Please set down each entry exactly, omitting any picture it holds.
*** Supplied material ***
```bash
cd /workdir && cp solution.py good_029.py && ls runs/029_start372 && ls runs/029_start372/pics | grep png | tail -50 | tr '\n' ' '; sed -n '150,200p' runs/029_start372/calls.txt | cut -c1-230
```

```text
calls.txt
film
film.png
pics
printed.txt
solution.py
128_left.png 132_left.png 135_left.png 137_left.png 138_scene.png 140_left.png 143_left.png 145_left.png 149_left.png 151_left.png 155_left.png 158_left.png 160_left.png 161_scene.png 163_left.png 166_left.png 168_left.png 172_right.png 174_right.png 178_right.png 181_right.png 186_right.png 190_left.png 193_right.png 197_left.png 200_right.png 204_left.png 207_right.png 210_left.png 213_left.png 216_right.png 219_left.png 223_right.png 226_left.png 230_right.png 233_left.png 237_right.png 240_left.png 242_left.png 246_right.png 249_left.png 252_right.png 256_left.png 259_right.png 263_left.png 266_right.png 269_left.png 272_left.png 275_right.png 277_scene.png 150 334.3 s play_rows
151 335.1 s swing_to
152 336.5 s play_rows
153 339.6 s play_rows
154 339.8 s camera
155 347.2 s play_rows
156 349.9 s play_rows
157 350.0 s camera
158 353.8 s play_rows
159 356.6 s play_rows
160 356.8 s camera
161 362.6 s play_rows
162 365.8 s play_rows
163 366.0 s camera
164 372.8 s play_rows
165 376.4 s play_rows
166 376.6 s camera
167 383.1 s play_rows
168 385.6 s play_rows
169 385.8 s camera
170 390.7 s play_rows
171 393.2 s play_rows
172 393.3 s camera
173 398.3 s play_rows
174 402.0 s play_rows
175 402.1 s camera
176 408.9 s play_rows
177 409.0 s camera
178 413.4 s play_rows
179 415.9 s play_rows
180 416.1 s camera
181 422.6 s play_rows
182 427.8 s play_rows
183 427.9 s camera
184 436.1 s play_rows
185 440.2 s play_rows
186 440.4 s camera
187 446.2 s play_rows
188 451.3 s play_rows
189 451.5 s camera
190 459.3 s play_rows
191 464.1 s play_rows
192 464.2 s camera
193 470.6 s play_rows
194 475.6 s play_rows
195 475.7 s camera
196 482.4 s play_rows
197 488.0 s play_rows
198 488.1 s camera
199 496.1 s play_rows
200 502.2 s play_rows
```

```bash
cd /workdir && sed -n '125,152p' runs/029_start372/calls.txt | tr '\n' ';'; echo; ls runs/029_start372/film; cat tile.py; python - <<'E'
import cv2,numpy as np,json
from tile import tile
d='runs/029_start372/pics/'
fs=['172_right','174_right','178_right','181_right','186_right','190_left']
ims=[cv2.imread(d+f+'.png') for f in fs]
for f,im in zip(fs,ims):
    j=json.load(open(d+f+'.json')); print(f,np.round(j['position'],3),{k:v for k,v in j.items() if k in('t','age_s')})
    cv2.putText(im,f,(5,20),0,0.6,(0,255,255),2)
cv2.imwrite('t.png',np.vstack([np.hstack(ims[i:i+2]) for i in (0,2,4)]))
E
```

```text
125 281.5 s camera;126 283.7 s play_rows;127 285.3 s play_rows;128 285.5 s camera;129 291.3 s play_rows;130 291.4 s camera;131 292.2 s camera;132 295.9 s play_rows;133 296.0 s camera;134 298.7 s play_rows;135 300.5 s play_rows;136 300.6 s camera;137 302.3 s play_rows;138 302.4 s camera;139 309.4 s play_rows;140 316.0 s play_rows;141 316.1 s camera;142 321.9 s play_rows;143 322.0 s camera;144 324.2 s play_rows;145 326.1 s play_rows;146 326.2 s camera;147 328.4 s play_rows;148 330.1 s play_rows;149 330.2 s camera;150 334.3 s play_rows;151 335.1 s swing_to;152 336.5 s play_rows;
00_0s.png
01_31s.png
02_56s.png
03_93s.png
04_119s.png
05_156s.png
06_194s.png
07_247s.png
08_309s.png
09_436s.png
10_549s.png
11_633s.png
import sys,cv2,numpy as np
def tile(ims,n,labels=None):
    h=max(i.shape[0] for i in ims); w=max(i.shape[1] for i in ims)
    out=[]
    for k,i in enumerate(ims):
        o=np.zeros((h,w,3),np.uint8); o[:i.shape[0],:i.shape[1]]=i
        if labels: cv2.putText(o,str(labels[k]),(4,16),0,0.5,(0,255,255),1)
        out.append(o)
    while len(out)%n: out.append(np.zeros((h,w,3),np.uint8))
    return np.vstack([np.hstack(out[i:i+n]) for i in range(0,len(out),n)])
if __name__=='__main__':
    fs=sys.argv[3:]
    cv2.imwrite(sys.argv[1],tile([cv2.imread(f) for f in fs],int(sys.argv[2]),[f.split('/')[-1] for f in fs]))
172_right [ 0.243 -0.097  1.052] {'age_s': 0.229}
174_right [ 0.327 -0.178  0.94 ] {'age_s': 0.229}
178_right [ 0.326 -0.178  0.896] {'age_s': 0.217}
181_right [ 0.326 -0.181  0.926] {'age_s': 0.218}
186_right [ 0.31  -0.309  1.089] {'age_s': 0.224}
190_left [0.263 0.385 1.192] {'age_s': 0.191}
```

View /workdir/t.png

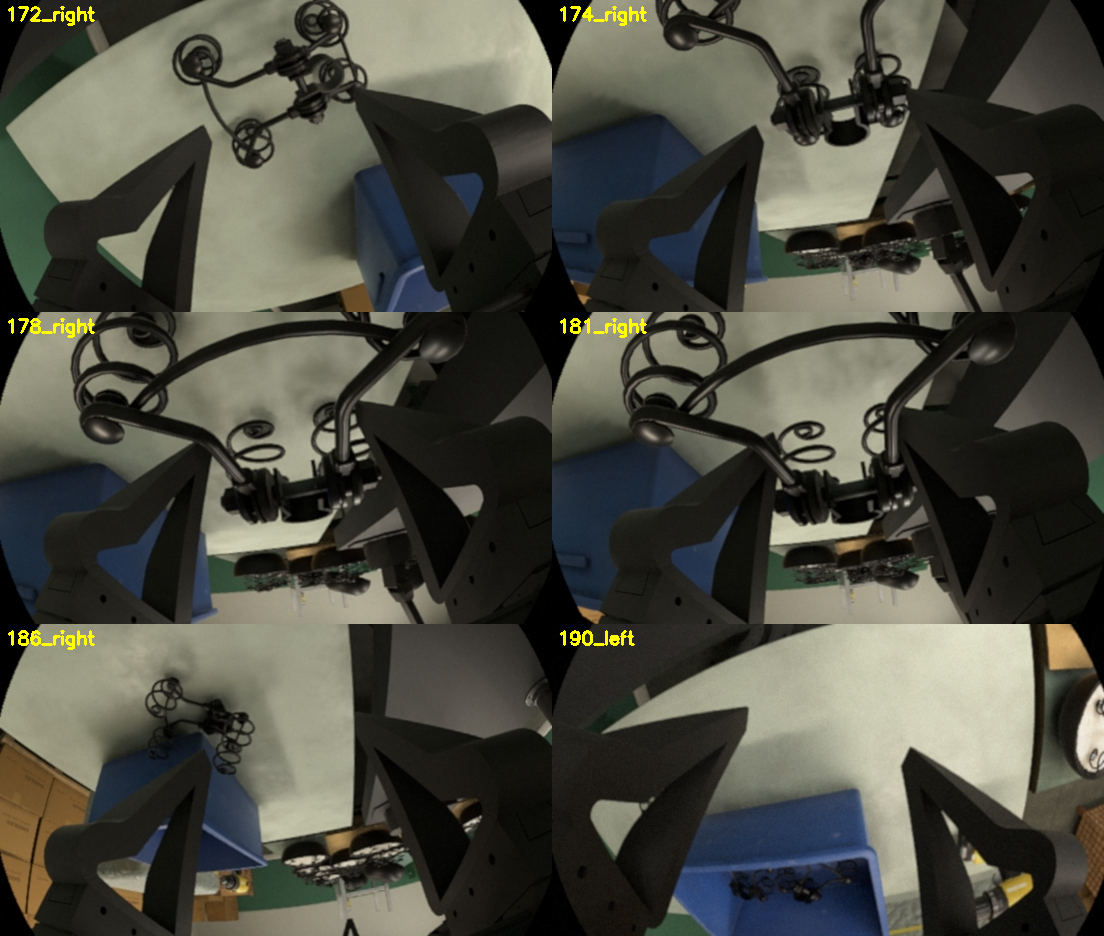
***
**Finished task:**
```bash
cd /workdir && cp solution.py good_029.py && ls runs/029_start372 && ls runs/029_start372/pics | grep png | tail -50 | tr '\n' ' '; sed -n '150,200p' runs/029_start372/calls.txt | cut -c1-230
```

```text
calls.txt
film
film.png
pics
printed.txt
solution.py
128_left.png 132_left.png 135_left.png 137_left.png 138_scene.png 140_left.png 143_left.png 145_left.png 149_left.png 151_left.png 155_left.png 158_left.png 160_left.png 161_scene.png 163_left.png 166_left.png 168_left.png 172_right.png 174_right.png 178_right.png 181_right.png 186_right.png 190_left.png 193_right.png 197_left.png 200_right.png 204_left.png 207_right.png 210_left.png 213_left.png 216_right.png 219_left.png 223_right.png 226_left.png 230_right.png 233_left.png 237_right.png 240_left.png 242_left.png 246_right.png 249_left.png 252_right.png 256_left.png 259_right.png 263_left.png 266_right.png 269_left.png 272_left.png 275_right.png 277_scene.png 150 334.3 s play_rows
151 335.1 s swing_to
152 336.5 s play_rows
153 339.6 s play_rows
154 339.8 s camera
155 347.2 s play_rows
156 349.9 s play_rows
157 350.0 s camera
158 353.8 s play_rows
159 356.6 s play_rows
160 356.8 s camera
161 362.6 s play_rows
162 365.8 s play_rows
163 366.0 s camera
164 372.8 s play_rows
165 376.4 s play_rows
166 376.6 s camera
167 383.1 s play_rows
168 385.6 s play_rows
169 385.8 s camera
170 390.7 s play_rows
171 393.2 s play_rows
172 393.3 s camera
173 398.3 s play_rows
174 402.0 s play_rows
175 402.1 s camera
176 408.9 s play_rows
177 409.0 s camera
178 413.4 s play_rows
179 415.9 s play_rows
180 416.1 s camera
181 422.6 s play_rows
182 427.8 s play_rows
183 427.9 s camera
184 436.1 s play_rows
185 440.2 s play_rows
186 440.4 s camera
187 446.2 s play_rows
188 451.3 s play_rows
189 451.5 s camera
190 459.3 s play_rows
191 464.1 s play_rows
192 464.2 s camera
193 470.6 s play_rows
194 475.6 s play_rows
195 475.7 s camera
196 482.4 s play_rows
197 488.0 s play_rows
198 488.1 s camera
199 496.1 s play_rows
200 502.2 s play_rows
```

```bash
cd /workdir && sed -n '125,152p' runs/029_start372/calls.txt | tr '\n' ';'; echo; ls runs/029_start372/film; cat tile.py; python - <<'E'
import cv2,numpy as np,json
from tile import tile
d='runs/029_start372/pics/'
fs=['172_right','174_right','178_right','181_right','186_right','190_left']
ims=[cv2.imread(d+f+'.png') for f in fs]
for f,im in zip(fs,ims):
    j=json.load(open(d+f+'.json')); print(f,np.round(j['position'],3),{k:v for k,v in j.items() if k in('t','age_s')})
    cv2.putText(im,f,(5,20),0,0.6,(0,255,255),2)
cv2.imwrite('t.png',np.vstack([np.hstack(ims[i:i+2]) for i in (0,2,4)]))
E
```

```text
125 281.5 s camera;126 283.7 s play_rows;127 285.3 s play_rows;128 285.5 s camera;129 291.3 s play_rows;130 291.4 s camera;131 292.2 s camera;132 295.9 s play_rows;133 296.0 s camera;134 298.7 s play_rows;135 300.5 s play_rows;136 300.6 s camera;137 302.3 s play_rows;138 302.4 s camera;139 309.4 s play_rows;140 316.0 s play_rows;141 316.1 s camera;142 321.9 s play_rows;143 322.0 s camera;144 324.2 s play_rows;145 326.1 s play_rows;146 326.2 s camera;147 328.4 s play_rows;148 330.1 s play_rows;149 330.2 s camera;150 334.3 s play_rows;151 335.1 s swing_to;152 336.5 s play_rows;
00_0s.png
01_31s.png
02_56s.png
03_93s.png
04_119s.png
05_156s.png
06_194s.png
07_247s.png
08_309s.png
09_436s.png
10_549s.png
11_633s.png
import sys,cv2,numpy as np
def tile(ims,n,labels=None):
    h=max(i.shape[0] for i in ims); w=max(i.shape[1] for i in ims)
    out=[]
    for k,i in enumerate(ims):
        o=np.zeros((h,w,3),np.uint8); o[:i.shape[0],:i.shape[1]]=i
        if labels: cv2.putText(o,str(labels[k]),(4,16),0,0.5,(0,255,255),1)
        out.append(o)
    while len(out)%n: out.append(np.zeros((h,w,3),np.uint8))
    return np.vstack([np.hstack(out[i:i+n]) for i in range(0,len(out),n)])
if __name__=='__main__':
    fs=sys.argv[3:]
    cv2.imwrite(sys.argv[1],tile([cv2.imread(f) for f in fs],int(sys.argv[2]),[f.split('/')[-1] for f in fs]))
172_right [ 0.243 -0.097  1.052] {'age_s': 0.229}
174_right [ 0.327 -0.178  0.94 ] {'age_s': 0.229}
178_right [ 0.326 -0.178  0.896] {'age_s': 0.217}
181_right [ 0.326 -0.181  0.926] {'age_s': 0.218}
186_right [ 0.31  -0.309  1.089] {'age_s': 0.224}
190_left [0.263 0.385 1.192] {'age_s': 0.191}
```

View /workdir/t.png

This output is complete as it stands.